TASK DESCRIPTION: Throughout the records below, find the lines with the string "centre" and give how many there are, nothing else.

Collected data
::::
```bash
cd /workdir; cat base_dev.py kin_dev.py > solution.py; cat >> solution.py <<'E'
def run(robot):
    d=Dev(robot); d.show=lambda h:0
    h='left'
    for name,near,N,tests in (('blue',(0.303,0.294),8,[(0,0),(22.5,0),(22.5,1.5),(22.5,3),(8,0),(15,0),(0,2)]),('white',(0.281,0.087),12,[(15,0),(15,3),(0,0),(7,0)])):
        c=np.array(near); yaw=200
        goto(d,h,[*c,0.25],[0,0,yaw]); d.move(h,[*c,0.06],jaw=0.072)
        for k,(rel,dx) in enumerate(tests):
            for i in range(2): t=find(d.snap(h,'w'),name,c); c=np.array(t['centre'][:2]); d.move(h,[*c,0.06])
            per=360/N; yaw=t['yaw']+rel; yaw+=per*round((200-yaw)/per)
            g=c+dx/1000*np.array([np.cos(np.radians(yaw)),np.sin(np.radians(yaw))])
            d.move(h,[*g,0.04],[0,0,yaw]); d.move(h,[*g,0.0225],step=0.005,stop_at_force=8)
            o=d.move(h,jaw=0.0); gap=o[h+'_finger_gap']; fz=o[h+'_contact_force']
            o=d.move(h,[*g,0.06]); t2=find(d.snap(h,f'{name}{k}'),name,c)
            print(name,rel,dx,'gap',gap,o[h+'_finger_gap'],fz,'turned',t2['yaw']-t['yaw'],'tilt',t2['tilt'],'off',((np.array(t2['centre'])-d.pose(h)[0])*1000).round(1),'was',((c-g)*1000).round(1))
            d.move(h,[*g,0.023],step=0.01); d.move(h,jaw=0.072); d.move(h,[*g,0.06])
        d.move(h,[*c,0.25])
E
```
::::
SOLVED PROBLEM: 2